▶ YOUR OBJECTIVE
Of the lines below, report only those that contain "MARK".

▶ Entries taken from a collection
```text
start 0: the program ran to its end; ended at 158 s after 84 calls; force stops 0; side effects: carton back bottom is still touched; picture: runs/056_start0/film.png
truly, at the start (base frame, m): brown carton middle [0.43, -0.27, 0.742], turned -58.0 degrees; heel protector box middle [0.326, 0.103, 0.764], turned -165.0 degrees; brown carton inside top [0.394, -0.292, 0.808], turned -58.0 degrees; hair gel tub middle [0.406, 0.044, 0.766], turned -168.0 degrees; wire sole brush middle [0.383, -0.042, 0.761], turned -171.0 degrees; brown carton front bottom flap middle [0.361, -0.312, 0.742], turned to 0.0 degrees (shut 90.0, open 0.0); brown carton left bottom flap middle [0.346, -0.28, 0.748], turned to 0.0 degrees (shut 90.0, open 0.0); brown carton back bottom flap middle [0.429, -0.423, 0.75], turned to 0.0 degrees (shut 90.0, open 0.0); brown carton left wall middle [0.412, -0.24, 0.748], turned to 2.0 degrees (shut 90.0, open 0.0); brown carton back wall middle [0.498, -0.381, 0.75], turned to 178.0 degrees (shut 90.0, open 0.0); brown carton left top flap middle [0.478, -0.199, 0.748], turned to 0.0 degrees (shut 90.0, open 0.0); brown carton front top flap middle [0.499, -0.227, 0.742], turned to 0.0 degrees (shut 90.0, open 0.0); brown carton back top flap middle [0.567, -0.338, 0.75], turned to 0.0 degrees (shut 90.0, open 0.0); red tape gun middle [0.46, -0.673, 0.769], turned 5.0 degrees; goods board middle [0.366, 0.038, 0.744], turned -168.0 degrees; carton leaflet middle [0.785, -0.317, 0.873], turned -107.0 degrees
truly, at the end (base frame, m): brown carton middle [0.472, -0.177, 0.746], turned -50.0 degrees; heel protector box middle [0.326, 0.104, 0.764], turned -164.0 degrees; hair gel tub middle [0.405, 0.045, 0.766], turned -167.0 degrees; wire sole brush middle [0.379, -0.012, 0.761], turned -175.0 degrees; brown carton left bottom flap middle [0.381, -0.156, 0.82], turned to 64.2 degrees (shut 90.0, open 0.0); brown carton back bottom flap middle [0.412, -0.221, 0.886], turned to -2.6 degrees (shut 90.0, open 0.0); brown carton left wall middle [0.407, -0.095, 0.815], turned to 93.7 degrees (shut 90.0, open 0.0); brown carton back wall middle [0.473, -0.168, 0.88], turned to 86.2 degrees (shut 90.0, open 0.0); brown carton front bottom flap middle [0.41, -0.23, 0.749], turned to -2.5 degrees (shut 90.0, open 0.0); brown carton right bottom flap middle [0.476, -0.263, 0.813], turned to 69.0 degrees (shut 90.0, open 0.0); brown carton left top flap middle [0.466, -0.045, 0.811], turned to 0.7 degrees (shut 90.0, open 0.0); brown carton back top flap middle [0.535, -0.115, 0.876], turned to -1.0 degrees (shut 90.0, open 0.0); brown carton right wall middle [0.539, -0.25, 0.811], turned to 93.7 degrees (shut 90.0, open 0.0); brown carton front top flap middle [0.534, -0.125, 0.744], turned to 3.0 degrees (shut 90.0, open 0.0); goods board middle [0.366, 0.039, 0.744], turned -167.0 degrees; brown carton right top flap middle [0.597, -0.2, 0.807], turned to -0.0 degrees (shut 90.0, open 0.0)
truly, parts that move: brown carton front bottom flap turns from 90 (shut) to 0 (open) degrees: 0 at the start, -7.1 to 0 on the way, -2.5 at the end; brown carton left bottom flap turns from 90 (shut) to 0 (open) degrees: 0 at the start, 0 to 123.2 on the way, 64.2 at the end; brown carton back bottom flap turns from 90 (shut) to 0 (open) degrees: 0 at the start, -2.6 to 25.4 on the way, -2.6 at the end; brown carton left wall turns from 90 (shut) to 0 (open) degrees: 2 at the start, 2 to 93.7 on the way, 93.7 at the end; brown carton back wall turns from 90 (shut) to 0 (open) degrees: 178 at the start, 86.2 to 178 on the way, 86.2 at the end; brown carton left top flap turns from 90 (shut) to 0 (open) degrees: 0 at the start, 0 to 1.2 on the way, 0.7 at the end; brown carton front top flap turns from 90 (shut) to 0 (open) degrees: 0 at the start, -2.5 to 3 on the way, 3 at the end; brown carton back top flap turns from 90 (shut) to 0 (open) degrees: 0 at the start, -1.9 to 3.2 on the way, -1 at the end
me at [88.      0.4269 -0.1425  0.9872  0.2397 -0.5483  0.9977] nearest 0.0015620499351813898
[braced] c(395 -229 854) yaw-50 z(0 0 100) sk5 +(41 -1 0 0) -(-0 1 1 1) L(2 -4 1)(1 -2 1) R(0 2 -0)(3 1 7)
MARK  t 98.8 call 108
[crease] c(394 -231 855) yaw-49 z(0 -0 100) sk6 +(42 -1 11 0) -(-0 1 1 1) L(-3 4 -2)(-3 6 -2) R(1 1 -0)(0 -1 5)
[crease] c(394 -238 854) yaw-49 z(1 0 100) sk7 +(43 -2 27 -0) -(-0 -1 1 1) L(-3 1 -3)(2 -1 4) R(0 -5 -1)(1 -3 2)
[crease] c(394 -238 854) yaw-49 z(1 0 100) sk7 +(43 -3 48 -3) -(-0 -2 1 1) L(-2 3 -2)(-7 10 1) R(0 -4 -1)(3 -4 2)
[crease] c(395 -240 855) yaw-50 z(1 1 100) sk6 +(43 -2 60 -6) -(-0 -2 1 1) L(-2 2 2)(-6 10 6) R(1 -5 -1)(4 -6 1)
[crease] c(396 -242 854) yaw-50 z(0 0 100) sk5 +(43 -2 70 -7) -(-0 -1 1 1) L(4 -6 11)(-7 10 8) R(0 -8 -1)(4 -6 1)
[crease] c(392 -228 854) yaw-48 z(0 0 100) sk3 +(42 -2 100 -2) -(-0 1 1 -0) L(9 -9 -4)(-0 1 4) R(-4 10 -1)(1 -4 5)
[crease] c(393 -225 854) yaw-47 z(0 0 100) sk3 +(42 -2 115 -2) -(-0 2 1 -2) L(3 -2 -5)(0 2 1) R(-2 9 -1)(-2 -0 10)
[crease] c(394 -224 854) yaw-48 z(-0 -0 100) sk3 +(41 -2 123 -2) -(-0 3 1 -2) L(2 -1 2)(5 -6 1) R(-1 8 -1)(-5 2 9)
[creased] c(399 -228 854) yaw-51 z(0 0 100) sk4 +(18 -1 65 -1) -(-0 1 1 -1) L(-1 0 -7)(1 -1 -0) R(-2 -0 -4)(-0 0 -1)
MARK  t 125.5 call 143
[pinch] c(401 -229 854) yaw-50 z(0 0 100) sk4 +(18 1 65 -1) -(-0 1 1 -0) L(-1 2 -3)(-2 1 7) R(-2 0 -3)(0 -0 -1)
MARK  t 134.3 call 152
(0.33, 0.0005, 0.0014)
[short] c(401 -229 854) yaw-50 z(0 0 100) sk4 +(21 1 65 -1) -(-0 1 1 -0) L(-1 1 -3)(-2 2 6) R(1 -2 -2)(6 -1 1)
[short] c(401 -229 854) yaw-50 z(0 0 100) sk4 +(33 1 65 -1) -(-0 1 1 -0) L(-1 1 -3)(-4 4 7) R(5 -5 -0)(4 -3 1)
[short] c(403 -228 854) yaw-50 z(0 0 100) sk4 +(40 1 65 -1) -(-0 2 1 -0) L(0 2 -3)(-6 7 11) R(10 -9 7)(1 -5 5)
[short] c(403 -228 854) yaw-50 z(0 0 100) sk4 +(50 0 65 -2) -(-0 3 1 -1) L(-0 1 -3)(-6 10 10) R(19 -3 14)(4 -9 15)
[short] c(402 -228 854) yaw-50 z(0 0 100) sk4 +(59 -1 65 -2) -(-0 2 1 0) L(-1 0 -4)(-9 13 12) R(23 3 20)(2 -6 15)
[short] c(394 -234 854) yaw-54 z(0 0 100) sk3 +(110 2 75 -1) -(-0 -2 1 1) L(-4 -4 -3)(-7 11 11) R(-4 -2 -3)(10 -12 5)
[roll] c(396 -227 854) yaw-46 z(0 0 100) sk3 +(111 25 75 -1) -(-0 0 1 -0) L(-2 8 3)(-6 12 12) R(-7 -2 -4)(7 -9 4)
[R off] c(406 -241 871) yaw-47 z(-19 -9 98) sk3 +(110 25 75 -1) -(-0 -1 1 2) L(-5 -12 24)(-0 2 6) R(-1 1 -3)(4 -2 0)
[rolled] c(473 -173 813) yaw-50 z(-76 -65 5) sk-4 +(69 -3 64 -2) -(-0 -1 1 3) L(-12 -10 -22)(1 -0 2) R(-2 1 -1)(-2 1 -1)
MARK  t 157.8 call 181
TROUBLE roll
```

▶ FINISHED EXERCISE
MARK  t 98.8 call 108
MARK  t 125.5 call 143
MARK  t 134.3 call 152
MARK  t 157.8 call 181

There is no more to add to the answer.